Forma comissiva e omissiva
O crime será praticado na forma comissiva, todavia, pode ocorrer na forma omissiva quando o agente estiver na posição de garantidor, caso em que o crime será omissivo impróprio.

Consumação e tentativa: Consuma-se o crime com a verificação do perigo concreto. Pode haver tentativa, pelo mesmo mecanismo descrito no crime de incêndio.

FORMA PRIVILEGIADA DO §1º E CAUSA DE AUMENTO DE PENA DO §2º

A pena é menor se a substância explosiva não é dinamite ou explosivo de efeitos análogos, como por exemplo, o uso de pólvora que não seja tão devastadora quanto aquelas ou até vapor d´água.

O §2º prevê majoração da pena na ocorrência de qualquer das hipóteses do artigo 250 (incêndio), §1º, incisos I e II (vide descrição acima, no crime de incêndio).

FORMA CULPOSA - Parágrafo Terceiro
Admite também a culpa, quando falta ao agente o dever de cuidado objetivo, agindo com imperícia, imprudência ou negligência.
Interessante é anotar que segundo a majoritária doutrina a culpa só poderá incidir na hipótese da explosão, pois não se aplica ao arremesso ou à colocação, ações que necessitam da forma dolosa. Outro fato que reforça esse entendimento é a própria redação do tipo penal, onde o legislador só fez constar a expressão explosão.
É o caso do agente que trabalha com explosivos, por exemplo, na construção civil, e o agente os coloca em local próximo ao calor. Se ocorrer explosão, responderá por explosão culposa; se não ocorrer, não responderá por nada, por ausência de previsão legal.

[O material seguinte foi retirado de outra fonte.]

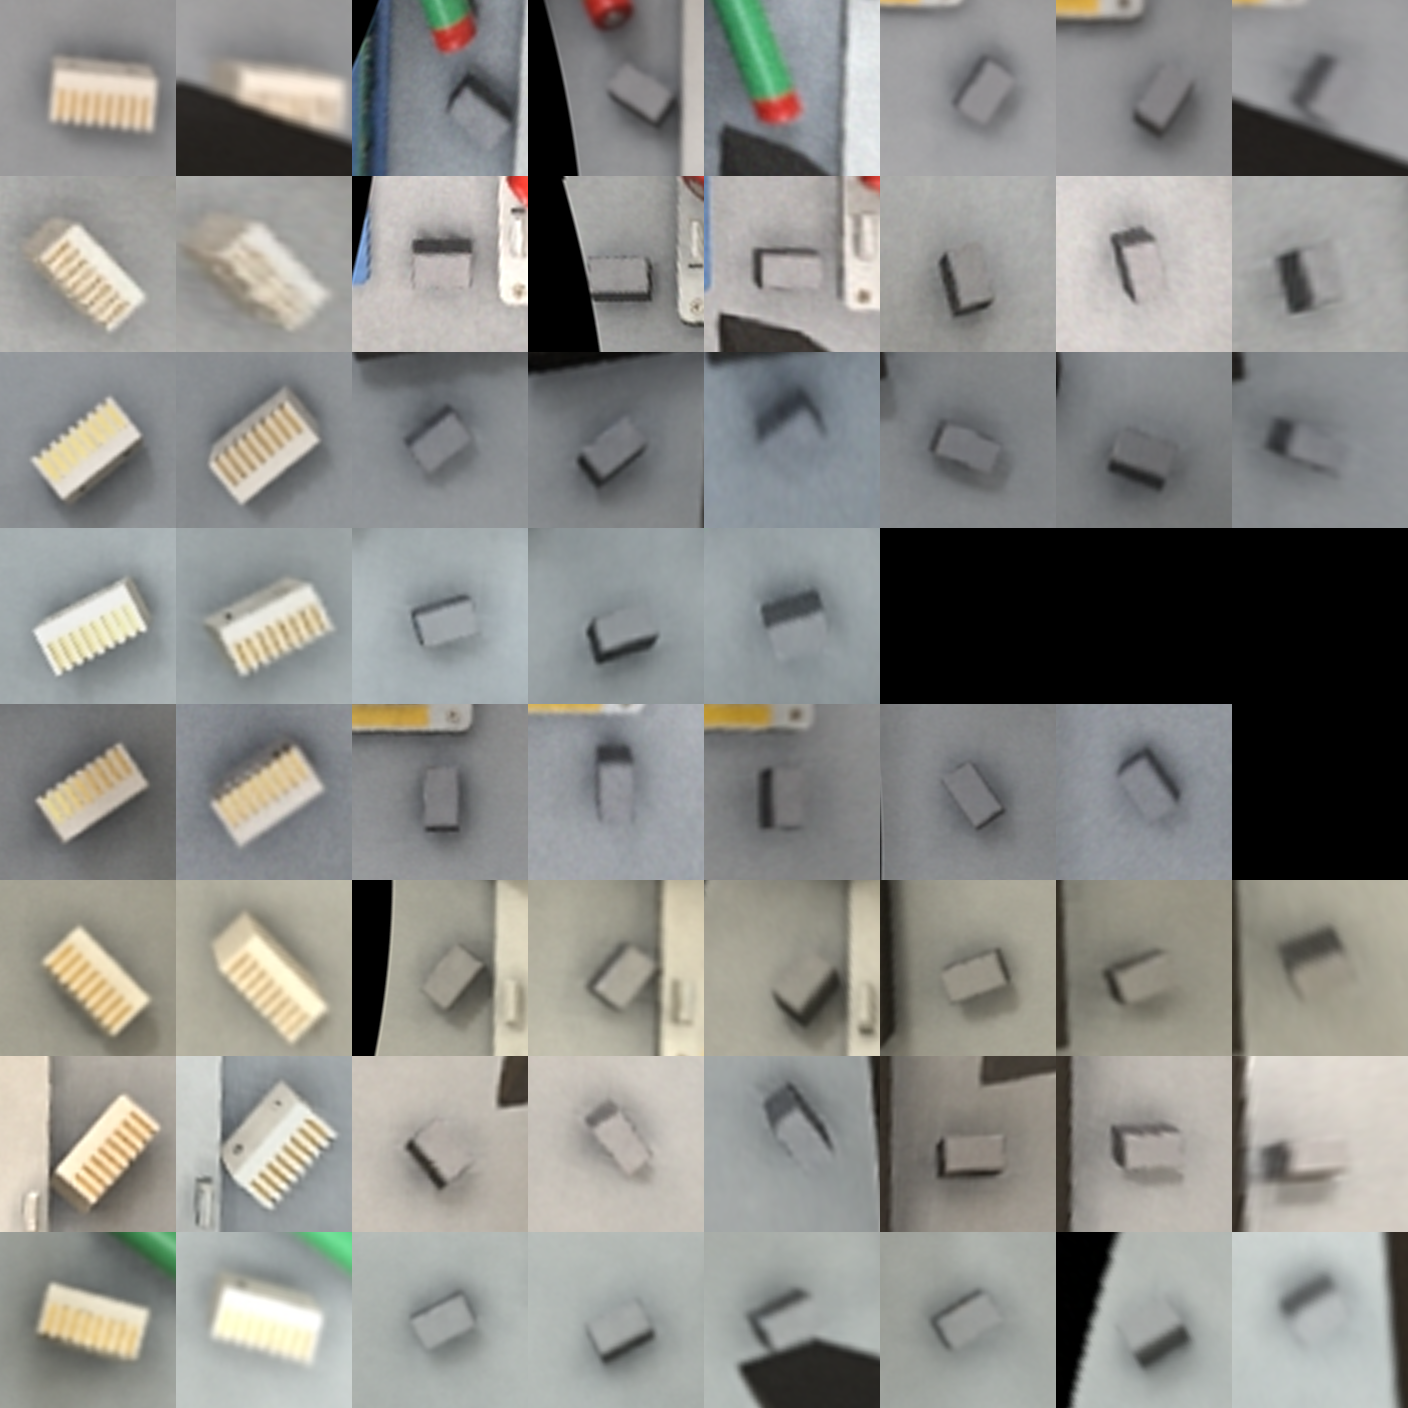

Estudo de caso: Bia visando causar explosão com perigo à incolumidade pública, coloca engenho explosivo no banheiro de sua escola. Deseja a explosão do sanitário (o dolo está definido). Ocorre que, pouco antes da explosão, alguém senta no sanitário e se acaba morto pela explosão.
Neste caso, aplica-se o artigo 258, que é preterdoloso, porque há dolo na explosão e culpa no homicídio. Sempre que o dolo for de perigo comum sempre será aplicado algum artigo de crime comum.